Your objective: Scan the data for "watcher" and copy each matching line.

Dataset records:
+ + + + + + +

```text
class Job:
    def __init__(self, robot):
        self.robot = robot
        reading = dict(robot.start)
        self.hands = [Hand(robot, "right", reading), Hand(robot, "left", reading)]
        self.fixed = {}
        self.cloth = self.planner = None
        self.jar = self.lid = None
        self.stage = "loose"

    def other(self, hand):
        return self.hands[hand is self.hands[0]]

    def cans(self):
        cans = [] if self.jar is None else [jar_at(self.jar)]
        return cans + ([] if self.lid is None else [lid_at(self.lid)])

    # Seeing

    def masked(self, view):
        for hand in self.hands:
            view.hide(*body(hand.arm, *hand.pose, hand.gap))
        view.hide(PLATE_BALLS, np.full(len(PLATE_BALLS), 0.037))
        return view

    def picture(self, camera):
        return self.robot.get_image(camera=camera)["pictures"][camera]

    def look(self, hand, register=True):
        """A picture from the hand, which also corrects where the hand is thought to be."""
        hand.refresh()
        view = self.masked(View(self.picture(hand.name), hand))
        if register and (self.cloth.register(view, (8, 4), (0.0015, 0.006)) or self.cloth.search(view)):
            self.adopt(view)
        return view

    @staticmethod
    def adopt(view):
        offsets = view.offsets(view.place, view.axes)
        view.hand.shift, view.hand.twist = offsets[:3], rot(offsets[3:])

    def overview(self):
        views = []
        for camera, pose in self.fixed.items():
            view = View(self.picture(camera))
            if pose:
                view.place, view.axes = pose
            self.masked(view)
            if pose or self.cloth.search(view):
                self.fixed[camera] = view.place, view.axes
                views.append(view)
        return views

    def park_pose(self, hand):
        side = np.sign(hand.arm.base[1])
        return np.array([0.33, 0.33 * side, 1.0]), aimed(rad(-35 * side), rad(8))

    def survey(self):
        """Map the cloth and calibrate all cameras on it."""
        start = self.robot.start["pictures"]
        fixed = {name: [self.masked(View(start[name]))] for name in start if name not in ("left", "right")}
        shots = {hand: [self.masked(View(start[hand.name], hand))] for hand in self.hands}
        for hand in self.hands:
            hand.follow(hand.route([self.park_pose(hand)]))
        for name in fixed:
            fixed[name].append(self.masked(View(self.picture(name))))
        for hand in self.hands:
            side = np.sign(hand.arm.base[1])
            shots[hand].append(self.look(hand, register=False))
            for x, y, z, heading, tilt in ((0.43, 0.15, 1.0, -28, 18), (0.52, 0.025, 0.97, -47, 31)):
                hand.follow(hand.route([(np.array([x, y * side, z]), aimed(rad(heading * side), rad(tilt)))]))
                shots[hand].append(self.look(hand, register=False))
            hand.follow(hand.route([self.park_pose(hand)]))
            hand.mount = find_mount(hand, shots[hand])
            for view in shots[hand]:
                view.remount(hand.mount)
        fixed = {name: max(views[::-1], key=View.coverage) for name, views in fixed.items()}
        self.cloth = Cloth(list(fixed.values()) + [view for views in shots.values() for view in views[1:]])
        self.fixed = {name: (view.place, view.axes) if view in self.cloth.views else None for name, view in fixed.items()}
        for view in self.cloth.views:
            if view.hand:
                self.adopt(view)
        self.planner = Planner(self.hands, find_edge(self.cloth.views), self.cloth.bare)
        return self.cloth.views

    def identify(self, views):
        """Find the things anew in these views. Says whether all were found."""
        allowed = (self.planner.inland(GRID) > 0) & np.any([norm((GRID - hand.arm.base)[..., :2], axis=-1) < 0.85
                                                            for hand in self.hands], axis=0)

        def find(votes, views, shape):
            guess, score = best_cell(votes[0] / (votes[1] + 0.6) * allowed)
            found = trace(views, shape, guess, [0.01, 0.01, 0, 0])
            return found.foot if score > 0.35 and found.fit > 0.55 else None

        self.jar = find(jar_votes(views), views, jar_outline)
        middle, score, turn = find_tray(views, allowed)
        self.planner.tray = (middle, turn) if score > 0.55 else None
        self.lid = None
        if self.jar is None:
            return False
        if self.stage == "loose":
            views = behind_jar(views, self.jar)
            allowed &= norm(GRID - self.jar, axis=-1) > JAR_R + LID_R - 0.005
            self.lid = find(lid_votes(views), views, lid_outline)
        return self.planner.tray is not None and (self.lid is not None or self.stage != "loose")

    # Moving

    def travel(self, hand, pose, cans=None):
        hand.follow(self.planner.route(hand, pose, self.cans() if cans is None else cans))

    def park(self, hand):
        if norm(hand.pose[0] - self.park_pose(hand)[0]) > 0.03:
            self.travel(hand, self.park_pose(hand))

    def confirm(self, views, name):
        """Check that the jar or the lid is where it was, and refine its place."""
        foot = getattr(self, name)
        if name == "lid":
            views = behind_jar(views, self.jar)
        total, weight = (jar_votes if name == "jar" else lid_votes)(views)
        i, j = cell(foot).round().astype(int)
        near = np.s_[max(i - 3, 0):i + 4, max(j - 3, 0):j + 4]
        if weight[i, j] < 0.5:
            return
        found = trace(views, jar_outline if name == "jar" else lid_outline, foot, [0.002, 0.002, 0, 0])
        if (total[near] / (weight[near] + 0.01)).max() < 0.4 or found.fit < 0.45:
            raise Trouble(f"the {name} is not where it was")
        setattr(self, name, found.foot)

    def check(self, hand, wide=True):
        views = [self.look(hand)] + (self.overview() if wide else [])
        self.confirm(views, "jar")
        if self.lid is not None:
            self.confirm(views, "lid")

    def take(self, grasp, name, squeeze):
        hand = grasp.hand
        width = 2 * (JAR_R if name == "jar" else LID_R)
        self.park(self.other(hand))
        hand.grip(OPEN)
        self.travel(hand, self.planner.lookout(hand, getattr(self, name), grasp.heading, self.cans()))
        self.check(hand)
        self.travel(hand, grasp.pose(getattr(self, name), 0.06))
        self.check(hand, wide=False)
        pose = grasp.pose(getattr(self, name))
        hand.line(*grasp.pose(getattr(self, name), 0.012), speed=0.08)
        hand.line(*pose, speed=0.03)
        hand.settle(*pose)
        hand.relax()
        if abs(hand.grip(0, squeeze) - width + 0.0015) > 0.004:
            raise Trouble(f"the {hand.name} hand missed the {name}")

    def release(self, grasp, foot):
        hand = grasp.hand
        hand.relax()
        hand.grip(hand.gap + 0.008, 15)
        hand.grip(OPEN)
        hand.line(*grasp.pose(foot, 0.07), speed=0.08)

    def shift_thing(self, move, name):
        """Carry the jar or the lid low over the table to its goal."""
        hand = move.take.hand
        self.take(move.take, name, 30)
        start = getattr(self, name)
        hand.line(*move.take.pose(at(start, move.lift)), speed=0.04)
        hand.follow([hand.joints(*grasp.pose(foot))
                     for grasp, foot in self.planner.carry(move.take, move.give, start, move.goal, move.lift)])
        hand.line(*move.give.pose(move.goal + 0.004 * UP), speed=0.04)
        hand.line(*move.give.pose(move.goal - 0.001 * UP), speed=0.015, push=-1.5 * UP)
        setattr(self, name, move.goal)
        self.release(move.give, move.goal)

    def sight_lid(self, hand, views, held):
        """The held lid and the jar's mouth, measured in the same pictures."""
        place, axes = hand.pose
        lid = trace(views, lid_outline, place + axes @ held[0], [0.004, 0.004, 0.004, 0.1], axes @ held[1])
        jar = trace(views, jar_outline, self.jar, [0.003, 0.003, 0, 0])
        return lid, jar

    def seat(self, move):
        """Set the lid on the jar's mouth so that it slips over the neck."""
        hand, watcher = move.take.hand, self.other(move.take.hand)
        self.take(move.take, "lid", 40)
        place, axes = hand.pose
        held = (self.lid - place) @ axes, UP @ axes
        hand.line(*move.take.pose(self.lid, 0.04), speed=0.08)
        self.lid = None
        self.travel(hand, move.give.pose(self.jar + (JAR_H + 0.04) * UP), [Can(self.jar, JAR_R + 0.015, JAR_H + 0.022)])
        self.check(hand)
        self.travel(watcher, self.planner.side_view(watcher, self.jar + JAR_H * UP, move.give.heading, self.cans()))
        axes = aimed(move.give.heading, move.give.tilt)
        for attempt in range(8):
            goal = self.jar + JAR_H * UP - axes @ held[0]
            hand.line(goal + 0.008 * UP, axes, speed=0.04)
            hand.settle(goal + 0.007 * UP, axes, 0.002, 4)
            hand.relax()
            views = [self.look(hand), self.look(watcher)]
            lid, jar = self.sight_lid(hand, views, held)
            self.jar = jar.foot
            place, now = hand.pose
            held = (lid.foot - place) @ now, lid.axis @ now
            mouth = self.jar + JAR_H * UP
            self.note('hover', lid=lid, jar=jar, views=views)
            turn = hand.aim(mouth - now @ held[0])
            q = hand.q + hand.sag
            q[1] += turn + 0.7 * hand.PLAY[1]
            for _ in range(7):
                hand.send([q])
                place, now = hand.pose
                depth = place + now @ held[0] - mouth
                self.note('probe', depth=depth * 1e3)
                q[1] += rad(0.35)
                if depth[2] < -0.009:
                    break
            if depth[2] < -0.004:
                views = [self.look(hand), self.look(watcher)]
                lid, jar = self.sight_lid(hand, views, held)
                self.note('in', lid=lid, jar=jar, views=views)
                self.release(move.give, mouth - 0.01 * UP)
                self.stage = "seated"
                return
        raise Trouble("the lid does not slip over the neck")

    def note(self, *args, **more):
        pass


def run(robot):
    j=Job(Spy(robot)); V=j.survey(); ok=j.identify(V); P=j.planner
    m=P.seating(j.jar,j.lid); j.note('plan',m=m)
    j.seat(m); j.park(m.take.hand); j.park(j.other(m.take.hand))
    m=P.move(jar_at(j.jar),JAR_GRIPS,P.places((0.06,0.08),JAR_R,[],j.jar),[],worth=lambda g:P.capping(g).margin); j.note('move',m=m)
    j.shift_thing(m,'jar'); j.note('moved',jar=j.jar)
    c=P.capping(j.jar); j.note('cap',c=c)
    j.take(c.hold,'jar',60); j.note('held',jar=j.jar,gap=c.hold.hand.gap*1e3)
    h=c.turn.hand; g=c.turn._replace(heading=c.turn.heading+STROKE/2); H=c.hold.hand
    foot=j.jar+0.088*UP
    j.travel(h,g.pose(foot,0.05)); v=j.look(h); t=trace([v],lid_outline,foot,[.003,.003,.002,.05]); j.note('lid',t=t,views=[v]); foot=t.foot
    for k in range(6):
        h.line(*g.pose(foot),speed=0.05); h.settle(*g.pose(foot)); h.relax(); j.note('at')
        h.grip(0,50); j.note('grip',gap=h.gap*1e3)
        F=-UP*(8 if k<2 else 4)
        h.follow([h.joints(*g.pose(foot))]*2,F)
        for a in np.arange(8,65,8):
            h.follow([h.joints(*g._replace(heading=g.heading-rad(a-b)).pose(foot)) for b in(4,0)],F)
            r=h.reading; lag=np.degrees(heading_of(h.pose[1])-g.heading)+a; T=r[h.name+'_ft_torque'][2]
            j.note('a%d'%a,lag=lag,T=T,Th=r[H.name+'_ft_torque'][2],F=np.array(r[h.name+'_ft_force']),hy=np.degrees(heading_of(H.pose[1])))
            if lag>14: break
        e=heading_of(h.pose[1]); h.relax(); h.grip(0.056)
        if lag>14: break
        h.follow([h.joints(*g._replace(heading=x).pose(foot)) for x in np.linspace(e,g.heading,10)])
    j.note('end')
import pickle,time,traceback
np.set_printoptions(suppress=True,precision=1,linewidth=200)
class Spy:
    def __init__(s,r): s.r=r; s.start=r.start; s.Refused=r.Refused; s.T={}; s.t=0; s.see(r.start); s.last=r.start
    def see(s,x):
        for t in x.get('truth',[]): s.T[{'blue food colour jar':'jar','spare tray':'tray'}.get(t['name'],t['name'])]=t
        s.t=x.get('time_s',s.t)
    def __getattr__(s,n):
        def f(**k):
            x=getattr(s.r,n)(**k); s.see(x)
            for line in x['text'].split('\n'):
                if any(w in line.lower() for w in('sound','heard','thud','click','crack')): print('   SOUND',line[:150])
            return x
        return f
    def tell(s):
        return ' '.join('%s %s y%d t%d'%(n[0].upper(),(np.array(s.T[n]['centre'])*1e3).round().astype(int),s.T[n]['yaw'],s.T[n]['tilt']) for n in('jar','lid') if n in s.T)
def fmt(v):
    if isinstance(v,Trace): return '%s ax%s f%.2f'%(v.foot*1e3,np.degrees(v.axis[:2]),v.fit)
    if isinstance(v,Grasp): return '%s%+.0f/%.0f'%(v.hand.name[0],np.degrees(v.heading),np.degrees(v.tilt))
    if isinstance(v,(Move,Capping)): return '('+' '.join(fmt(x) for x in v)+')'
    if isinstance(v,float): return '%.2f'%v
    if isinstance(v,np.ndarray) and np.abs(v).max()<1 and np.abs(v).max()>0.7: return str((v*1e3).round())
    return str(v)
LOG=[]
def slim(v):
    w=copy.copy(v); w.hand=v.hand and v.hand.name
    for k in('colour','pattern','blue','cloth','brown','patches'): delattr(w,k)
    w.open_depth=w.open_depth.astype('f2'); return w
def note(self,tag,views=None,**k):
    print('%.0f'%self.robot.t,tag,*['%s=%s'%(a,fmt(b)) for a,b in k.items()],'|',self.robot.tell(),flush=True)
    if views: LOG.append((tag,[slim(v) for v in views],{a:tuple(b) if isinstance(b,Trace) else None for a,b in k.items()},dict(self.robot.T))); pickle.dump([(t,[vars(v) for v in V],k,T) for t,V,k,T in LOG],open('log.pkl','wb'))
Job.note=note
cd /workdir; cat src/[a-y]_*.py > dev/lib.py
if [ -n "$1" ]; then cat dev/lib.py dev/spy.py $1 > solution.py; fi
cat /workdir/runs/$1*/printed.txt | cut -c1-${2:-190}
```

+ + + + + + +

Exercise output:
        hand, watcher = move.take.hand, self.other(move.take.hand)
        self.travel(watcher, self.planner.side_view(watcher, self.jar + JAR_H * UP, move.give.heading, self.cans()))
            views = [self.look(hand), self.look(watcher)]
                views = [self.look(hand), self.look(watcher)]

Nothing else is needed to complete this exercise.